Women’s Rights Essay

Women's Rights Essay

How did the role of women in society change during the years of the Weimar Republic?

The Weimar Republic (1919-33) was a period in the history of Germany experiencing great changes in the politics as well as in social and cultural life. New political system and significant historic events (the First World War (1914-18) and the German Revolution (1918-19)) gave a start to many changes, in particular in gender roles.  

The first document establishing legal equality between citizens was Article 109 of the Weimar Constitution (1919). Traditional gender roles were mixed up and the gender experience got in the wartime was polarised in new concepts – femininity and masculinity. After the war, women did not want to refuse the new roles they had. That is how an emancipated person with a new vision of life occurred.

In 1919, together with the legal equality, women got the right to participate in politics. The New Woman embodied all social transformations taking place in German society. The New Woman was politically emancipated, sexually liberated and economically independent, so soon women played a great role in sports clubs, youth organisations and other institutions.
In 1929 Elsa Hermann, describing her vision on the situation stated that ‘the woman refused to lead the life of a lady and a housewife, preferring to … go her own way’. So, the ‘New Woman’  wanted independence, but not traditions.
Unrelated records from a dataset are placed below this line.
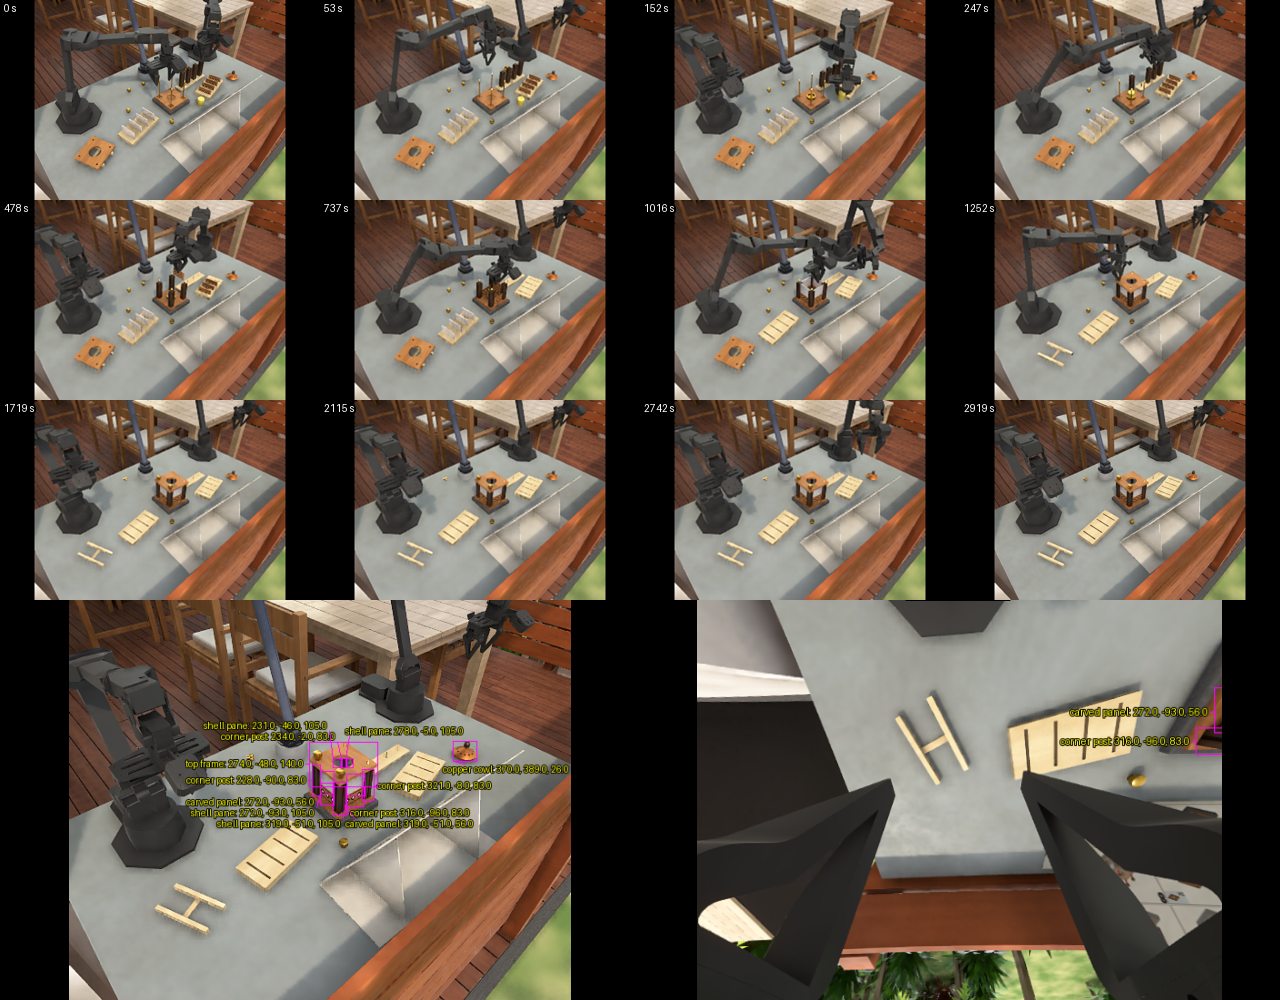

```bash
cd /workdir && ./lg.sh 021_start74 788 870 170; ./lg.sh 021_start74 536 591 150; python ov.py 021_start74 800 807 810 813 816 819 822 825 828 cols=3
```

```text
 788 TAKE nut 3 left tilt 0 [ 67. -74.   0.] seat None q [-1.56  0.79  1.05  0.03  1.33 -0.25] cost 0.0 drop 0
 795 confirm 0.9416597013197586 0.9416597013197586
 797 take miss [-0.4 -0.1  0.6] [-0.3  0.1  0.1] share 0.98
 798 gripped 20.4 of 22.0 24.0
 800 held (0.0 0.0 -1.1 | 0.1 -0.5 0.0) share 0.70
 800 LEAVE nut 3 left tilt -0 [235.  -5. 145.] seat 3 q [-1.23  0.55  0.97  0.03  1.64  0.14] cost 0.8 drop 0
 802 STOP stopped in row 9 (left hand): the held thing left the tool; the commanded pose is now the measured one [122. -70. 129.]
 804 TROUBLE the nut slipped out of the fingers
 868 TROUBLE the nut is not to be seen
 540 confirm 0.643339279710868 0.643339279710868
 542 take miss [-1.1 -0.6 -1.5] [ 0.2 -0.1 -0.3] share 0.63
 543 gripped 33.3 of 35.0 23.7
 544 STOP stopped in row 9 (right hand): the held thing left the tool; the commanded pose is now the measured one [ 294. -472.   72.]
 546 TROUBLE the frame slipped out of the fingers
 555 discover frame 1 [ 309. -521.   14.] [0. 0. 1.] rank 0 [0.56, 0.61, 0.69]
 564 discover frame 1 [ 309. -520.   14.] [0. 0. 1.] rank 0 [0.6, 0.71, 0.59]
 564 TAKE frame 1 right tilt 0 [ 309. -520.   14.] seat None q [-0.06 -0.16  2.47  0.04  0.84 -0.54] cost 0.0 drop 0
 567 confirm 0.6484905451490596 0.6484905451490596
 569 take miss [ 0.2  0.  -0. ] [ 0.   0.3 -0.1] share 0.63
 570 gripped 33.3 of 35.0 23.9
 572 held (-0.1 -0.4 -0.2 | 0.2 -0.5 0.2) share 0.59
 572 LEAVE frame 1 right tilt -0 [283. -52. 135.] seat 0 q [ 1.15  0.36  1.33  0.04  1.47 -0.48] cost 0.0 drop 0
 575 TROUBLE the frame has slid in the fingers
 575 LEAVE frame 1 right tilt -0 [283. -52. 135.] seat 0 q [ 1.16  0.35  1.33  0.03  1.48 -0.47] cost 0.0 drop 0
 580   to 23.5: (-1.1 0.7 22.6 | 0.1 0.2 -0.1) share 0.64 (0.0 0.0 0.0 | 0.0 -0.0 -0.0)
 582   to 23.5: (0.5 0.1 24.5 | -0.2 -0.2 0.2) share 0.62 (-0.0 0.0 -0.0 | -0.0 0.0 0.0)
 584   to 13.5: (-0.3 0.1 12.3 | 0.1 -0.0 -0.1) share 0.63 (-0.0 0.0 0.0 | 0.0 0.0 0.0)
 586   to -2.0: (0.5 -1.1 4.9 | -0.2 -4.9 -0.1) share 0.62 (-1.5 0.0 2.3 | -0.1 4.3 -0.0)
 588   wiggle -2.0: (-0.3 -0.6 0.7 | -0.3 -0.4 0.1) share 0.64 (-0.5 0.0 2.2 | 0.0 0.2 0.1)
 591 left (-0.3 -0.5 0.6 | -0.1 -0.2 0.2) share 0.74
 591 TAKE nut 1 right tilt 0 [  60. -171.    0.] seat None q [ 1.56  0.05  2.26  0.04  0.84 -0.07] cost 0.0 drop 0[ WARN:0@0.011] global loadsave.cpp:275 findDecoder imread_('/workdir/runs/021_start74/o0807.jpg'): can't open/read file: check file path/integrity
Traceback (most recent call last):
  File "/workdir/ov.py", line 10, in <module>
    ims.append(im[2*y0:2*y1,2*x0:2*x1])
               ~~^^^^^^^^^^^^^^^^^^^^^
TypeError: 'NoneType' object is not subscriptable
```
The role of women in the workforce took place after the great increase in the employment of female workers. In 1931, the Frankfurter Zeitung stated that more than 11.5 million of women (35 percent of workers) were employed.

German society reacted differently to this vast and irresistible modernisation. The intractability of the new wave was the most frightening aspect of the ‘New Woman’.
One of the most dangerous aspects of the ‘New Woman’ was sexual emancipation that resulted in the increased number of divorces, rise in the number of abortions and the use of birth control – these factors were understood as a threat to the unit of the family.

In conclusion, new gender roles in post-war German society were part of new transformations. The role of women became the key feature in the arts and attracted the attention of society as a whole. Becoming a polarising factor gender question was the reason for many further political, economic and social changes.

References

  1. Canning K., (2009). Weimar and the Politics of Gender
  2. Lewis, B.,(1997). Women in the Metropolis: Gender and Modernity in Weimar Culture.
  3. Roos, J., (2010). Weimar Through the Lens of Gender: Prostitution, Women’s Emancipation, and German Democracy, 1919-1933.